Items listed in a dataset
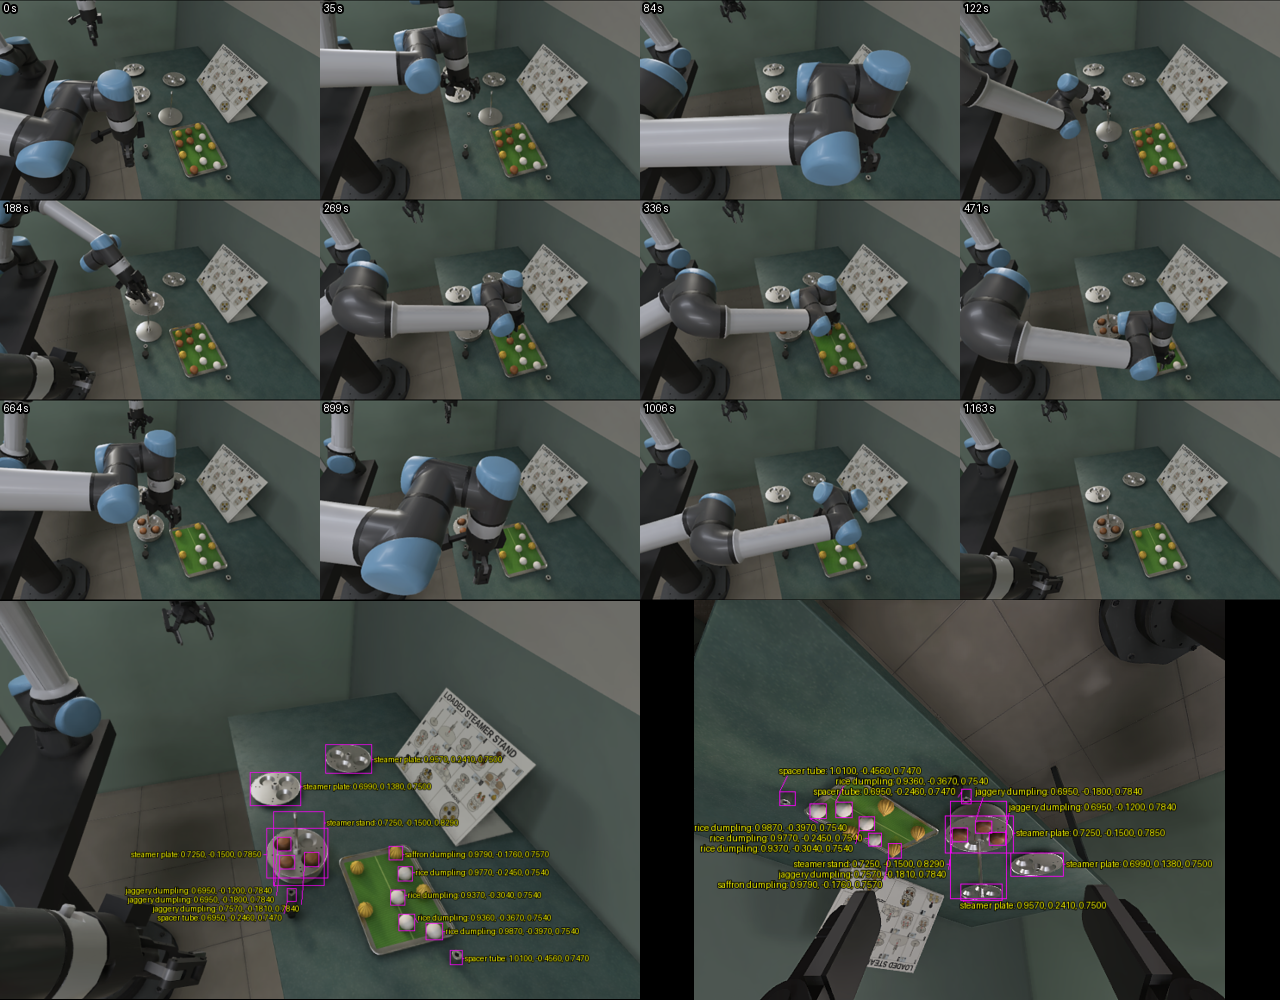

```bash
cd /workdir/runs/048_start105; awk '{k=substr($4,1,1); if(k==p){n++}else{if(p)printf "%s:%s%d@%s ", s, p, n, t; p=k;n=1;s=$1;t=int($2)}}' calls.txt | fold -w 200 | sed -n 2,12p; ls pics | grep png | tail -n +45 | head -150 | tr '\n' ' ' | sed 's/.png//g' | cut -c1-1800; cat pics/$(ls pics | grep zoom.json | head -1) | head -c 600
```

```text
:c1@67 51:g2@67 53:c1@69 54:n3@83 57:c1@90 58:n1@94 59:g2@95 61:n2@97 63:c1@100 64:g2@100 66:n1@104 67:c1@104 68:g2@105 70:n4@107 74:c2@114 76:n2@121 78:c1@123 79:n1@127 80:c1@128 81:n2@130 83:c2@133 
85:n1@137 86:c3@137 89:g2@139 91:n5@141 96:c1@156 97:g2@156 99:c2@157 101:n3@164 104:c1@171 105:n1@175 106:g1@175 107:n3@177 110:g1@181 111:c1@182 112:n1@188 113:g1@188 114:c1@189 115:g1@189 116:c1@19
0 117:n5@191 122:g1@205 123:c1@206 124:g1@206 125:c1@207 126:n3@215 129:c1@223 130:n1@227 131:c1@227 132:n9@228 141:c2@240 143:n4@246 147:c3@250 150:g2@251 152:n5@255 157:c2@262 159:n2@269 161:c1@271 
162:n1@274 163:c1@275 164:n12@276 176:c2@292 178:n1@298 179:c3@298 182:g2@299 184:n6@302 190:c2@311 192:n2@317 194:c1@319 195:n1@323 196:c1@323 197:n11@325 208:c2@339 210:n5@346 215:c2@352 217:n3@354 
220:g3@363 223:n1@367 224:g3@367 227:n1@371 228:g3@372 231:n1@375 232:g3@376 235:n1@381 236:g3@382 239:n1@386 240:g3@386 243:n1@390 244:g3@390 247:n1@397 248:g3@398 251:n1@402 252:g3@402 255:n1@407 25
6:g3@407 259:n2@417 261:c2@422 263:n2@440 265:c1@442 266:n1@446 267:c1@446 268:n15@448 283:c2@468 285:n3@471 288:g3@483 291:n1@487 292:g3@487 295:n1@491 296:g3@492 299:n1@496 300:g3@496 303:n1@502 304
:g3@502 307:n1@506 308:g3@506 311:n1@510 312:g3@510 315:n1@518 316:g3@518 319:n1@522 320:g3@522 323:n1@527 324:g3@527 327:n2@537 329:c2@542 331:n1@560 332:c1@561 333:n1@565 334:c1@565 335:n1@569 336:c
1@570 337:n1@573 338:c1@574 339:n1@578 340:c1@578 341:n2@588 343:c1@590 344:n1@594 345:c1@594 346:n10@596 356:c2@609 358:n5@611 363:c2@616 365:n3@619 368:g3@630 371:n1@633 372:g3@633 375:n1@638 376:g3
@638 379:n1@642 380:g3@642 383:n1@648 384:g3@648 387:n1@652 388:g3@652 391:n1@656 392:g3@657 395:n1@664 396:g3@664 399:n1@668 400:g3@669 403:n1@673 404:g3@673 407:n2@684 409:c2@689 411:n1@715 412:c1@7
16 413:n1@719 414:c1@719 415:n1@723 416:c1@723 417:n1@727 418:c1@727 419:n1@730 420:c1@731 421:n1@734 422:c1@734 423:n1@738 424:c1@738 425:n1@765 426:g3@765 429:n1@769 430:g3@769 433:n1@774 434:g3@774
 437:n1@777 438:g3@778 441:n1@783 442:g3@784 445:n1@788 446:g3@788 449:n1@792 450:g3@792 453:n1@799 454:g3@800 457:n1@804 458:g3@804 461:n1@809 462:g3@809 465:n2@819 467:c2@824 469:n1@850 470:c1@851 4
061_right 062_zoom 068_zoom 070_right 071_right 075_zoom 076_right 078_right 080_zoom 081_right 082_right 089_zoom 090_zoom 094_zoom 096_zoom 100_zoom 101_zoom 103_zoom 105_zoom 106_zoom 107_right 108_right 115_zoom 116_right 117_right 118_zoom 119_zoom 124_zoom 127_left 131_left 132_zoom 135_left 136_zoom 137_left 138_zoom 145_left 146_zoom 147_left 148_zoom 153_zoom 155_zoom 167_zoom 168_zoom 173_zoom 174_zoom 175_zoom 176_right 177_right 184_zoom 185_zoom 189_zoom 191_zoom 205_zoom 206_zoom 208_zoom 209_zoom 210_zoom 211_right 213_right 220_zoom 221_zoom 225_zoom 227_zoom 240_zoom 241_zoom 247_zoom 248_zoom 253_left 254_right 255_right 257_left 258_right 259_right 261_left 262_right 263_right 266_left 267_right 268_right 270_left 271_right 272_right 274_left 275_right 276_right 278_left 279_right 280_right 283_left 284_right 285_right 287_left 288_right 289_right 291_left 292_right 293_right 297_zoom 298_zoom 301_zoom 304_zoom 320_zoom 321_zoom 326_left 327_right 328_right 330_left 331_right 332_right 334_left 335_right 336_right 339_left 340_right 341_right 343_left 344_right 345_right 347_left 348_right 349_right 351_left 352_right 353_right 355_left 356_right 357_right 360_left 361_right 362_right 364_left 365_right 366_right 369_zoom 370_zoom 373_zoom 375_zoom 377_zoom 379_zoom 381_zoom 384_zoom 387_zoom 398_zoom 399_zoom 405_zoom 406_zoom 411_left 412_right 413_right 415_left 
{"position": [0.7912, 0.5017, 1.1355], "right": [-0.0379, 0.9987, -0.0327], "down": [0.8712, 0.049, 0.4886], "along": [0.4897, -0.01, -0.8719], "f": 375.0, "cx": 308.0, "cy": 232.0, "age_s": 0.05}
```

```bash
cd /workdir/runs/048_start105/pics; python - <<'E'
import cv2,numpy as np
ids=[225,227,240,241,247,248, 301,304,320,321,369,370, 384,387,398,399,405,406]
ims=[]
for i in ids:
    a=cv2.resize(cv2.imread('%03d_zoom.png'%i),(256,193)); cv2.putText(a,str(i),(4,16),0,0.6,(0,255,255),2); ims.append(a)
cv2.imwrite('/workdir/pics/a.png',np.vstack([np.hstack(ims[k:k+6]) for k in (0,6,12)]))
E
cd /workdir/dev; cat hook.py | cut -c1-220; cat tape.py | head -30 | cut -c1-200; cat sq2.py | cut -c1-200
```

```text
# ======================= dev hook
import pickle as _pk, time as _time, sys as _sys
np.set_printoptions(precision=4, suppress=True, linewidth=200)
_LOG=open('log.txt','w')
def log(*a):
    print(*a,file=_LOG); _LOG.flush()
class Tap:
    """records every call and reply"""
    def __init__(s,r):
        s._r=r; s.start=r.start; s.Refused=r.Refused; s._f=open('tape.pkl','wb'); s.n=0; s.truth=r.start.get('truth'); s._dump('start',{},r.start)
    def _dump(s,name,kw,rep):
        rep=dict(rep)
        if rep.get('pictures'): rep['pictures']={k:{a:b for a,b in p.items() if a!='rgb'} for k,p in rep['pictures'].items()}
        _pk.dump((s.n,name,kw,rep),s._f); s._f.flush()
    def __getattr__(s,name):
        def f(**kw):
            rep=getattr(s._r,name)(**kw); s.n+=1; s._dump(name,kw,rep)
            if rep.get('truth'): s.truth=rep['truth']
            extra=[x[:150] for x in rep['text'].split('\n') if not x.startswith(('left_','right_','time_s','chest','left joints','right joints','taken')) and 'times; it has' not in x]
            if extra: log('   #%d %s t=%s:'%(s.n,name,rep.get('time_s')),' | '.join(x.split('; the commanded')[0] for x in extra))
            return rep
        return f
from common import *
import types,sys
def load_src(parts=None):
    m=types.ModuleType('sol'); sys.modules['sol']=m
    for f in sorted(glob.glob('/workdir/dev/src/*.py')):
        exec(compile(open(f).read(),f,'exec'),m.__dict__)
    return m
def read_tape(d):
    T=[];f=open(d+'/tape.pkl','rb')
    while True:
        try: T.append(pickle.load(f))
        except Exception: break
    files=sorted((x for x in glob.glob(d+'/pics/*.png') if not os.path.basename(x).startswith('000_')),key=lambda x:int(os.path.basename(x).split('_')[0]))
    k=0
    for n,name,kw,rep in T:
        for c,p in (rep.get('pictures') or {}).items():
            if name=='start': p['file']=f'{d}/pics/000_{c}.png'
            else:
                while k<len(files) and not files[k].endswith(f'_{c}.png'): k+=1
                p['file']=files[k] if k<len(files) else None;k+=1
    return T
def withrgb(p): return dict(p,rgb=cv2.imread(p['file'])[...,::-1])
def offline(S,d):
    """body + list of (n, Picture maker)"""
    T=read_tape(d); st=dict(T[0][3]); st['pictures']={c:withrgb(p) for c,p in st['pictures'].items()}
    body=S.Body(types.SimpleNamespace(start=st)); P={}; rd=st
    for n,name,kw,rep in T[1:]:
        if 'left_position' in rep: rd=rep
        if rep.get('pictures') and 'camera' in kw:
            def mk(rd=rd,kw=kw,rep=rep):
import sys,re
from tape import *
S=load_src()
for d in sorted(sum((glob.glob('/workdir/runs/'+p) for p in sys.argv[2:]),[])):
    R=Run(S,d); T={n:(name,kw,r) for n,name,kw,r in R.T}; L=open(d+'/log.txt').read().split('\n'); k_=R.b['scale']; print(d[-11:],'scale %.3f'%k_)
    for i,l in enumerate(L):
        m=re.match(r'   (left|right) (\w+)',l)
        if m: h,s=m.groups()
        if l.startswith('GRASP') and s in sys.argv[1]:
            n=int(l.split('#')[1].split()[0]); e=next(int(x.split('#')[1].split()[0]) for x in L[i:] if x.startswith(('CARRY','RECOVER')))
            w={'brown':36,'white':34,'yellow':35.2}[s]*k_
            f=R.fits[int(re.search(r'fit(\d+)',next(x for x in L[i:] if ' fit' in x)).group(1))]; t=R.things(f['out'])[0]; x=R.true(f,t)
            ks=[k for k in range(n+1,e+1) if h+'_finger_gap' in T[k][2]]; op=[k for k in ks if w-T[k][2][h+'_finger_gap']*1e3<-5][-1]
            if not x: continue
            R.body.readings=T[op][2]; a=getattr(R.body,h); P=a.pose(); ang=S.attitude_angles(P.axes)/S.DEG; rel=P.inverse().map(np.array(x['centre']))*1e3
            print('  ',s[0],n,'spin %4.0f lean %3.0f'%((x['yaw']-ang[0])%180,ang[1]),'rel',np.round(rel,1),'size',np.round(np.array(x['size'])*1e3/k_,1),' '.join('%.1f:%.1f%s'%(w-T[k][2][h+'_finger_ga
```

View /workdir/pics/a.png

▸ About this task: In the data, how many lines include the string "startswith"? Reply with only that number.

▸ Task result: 4